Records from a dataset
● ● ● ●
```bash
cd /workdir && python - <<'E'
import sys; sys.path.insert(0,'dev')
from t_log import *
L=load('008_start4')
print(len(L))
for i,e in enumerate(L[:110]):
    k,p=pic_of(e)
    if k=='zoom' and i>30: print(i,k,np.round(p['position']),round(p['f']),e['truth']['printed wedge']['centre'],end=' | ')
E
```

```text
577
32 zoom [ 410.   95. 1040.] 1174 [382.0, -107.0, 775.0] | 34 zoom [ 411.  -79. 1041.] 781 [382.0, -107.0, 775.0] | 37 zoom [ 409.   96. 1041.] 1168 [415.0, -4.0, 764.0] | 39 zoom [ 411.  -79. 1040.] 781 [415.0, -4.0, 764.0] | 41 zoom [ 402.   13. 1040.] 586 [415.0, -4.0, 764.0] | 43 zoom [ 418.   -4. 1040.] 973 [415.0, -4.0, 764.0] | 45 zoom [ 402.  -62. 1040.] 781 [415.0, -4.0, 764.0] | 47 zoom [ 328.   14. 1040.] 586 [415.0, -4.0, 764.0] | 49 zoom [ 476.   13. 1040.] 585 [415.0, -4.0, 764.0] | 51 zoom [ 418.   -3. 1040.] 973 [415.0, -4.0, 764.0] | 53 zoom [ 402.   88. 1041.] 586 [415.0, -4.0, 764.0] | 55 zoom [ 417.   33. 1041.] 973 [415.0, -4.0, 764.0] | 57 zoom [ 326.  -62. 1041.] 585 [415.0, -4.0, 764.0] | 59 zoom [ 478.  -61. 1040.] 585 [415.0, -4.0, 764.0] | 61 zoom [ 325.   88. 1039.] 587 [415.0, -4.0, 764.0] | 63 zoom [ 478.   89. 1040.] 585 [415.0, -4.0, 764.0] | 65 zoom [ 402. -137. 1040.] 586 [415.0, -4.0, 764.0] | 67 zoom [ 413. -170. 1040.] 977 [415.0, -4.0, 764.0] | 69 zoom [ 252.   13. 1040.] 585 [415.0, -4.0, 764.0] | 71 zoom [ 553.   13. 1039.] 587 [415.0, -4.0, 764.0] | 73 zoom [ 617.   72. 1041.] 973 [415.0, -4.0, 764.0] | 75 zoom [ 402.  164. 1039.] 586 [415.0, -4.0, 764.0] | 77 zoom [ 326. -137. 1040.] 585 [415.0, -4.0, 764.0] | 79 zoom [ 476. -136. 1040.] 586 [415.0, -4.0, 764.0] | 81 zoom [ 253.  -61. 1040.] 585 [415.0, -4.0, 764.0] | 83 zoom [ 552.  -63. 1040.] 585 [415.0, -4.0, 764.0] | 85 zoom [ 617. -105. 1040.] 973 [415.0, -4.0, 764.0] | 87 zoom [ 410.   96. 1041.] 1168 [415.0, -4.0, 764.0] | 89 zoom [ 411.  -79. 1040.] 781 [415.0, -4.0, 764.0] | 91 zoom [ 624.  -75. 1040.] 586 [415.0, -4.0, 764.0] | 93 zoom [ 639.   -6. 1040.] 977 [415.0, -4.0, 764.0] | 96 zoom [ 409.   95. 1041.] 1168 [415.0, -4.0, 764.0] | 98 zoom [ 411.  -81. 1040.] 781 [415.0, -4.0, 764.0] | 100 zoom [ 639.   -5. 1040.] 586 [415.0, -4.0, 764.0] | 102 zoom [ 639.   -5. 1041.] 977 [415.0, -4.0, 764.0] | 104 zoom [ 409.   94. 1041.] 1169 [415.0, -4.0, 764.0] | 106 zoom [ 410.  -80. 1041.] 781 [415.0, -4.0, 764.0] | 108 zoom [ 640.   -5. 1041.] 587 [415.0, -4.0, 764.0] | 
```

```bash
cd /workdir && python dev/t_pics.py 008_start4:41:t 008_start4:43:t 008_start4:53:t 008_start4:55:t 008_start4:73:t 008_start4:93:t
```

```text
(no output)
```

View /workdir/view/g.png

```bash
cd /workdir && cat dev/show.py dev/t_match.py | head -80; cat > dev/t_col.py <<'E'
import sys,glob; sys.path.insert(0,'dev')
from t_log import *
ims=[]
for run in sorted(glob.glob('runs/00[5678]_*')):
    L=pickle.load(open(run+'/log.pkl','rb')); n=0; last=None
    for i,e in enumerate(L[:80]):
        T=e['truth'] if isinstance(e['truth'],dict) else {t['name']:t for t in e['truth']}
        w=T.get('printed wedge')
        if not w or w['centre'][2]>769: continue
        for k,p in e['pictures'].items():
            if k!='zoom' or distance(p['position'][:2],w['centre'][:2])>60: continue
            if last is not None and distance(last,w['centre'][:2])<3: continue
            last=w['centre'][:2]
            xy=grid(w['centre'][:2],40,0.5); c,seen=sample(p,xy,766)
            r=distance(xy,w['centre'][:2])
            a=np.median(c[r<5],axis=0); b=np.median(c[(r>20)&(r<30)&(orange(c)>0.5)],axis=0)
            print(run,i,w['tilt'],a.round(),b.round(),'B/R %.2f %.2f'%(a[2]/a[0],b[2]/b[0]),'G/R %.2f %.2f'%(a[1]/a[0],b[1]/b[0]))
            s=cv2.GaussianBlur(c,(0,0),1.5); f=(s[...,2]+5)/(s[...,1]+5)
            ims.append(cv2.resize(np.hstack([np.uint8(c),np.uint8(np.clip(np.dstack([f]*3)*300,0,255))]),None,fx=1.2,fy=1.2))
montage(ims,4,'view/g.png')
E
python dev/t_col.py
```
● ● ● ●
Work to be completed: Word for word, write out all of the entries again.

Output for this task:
```bash
cd /workdir && python - <<'E'
import sys; sys.path.insert(0,'dev')
from t_log import *
L=load('008_start4')
print(len(L))
for i,e in enumerate(L[:110]):
    k,p=pic_of(e)
    if k=='zoom' and i>30: print(i,k,np.round(p['position']),round(p['f']),e['truth']['printed wedge']['centre'],end=' | ')
E
```

```text
577
32 zoom [ 410.   95. 1040.] 1174 [382.0, -107.0, 775.0] | 34 zoom [ 411.  -79. 1041.] 781 [382.0, -107.0, 775.0] | 37 zoom [ 409.   96. 1041.] 1168 [415.0, -4.0, 764.0] | 39 zoom [ 411.  -79. 1040.] 781 [415.0, -4.0, 764.0] | 41 zoom [ 402.   13. 1040.] 586 [415.0, -4.0, 764.0] | 43 zoom [ 418.   -4. 1040.] 973 [415.0, -4.0, 764.0] | 45 zoom [ 402.  -62. 1040.] 781 [415.0, -4.0, 764.0] | 47 zoom [ 328.   14. 1040.] 586 [415.0, -4.0, 764.0] | 49 zoom [ 476.   13. 1040.] 585 [415.0, -4.0, 764.0] | 51 zoom [ 418.   -3. 1040.] 973 [415.0, -4.0, 764.0] | 53 zoom [ 402.   88. 1041.] 586 [415.0, -4.0, 764.0] | 55 zoom [ 417.   33. 1041.] 973 [415.0, -4.0, 764.0] | 57 zoom [ 326.  -62. 1041.] 585 [415.0, -4.0, 764.0] | 59 zoom [ 478.  -61. 1040.] 585 [415.0, -4.0, 764.0] | 61 zoom [ 325.   88. 1039.] 587 [415.0, -4.0, 764.0] | 63 zoom [ 478.   89. 1040.] 585 [415.0, -4.0, 764.0] | 65 zoom [ 402. -137. 1040.] 586 [415.0, -4.0, 764.0] | 67 zoom [ 413. -170. 1040.] 977 [415.0, -4.0, 764.0] | 69 zoom [ 252.   13. 1040.] 585 [415.0, -4.0, 764.0] | 71 zoom [ 553.   13. 1039.] 587 [415.0, -4.0, 764.0] | 73 zoom [ 617.   72. 1041.] 973 [415.0, -4.0, 764.0] | 75 zoom [ 402.  164. 1039.] 586 [415.0, -4.0, 764.0] | 77 zoom [ 326. -137. 1040.] 585 [415.0, -4.0, 764.0] | 79 zoom [ 476. -136. 1040.] 586 [415.0, -4.0, 764.0] | 81 zoom [ 253.  -61. 1040.] 585 [415.0, -4.0, 764.0] | 83 zoom [ 552.  -63. 1040.] 585 [415.0, -4.0, 764.0] | 85 zoom [ 617. -105. 1040.] 973 [415.0, -4.0, 764.0] | 87 zoom [ 410.   96. 1041.] 1168 [415.0, -4.0, 764.0] | 89 zoom [ 411.  -79. 1040.] 781 [415.0, -4.0, 764.0] | 91 zoom [ 624.  -75. 1040.] 586 [415.0, -4.0, 764.0] | 93 zoom [ 639.   -6. 1040.] 977 [415.0, -4.0, 764.0] | 96 zoom [ 409.   95. 1041.] 1168 [415.0, -4.0, 764.0] | 98 zoom [ 411.  -81. 1040.] 781 [415.0, -4.0, 764.0] | 100 zoom [ 639.   -5. 1040.] 586 [415.0, -4.0, 764.0] | 102 zoom [ 639.   -5. 1041.] 977 [415.0, -4.0, 764.0] | 104 zoom [ 409.   94. 1041.] 1169 [415.0, -4.0, 764.0] | 106 zoom [ 410.  -80. 1041.] 781 [415.0, -4.0, 764.0] | 108 zoom [ 640.   -5. 1041.] 587 [415.0, -4.0, 764.0] | 
```

```bash
cd /workdir && python dev/t_pics.py 008_start4:41:t 008_start4:43:t 008_start4:53:t 008_start4:55:t 008_start4:73:t 008_start4:93:t
```

```text
(no output)
```

View /workdir/view/g.png

```bash
cd /workdir && cat dev/show.py dev/t_match.py | head -80; cat > dev/t_col.py <<'E'
import sys,glob; sys.path.insert(0,'dev')
from t_log import *
ims=[]
for run in sorted(glob.glob('runs/00[5678]_*')):
    L=pickle.load(open(run+'/log.pkl','rb')); n=0; last=None
    for i,e in enumerate(L[:80]):
        T=e['truth'] if isinstance(e['truth'],dict) else {t['name']:t for t in e['truth']}
        w=T.get('printed wedge')
        if not w or w['centre'][2]>769: continue
        for k,p in e['pictures'].items():
            if k!='zoom' or distance(p['position'][:2],w['centre'][:2])>60: continue
            if last is not None and distance(last,w['centre'][:2])<3: continue
            last=w['centre'][:2]
            xy=grid(w['centre'][:2],40,0.5); c,seen=sample(p,xy,766)
            r=distance(xy,w['centre'][:2])
            a=np.median(c[r<5],axis=0); b=np.median(c[(r>20)&(r<30)&(orange(c)>0.5)],axis=0)
            print(run,i,w['tilt'],a.round(),b.round(),'B/R %.2f %.2f'%(a[2]/a[0],b[2]/b[0]),'G/R %.2f %.2f'%(a[1]/a[0],b[1]/b[0]))
            s=cv2.GaussianBlur(c,(0,0),1.5); f=(s[...,2]+5)/(s[...,1]+5)
            ims.append(cv2.resize(np.hstack([np.uint8(c),np.uint8(np.clip(np.dstack([f]*3)*300,0,255))]),None,fx=1.2,fy=1.2))
montage(ims,4,'view/g.png')
E
python dev/t_col.py
```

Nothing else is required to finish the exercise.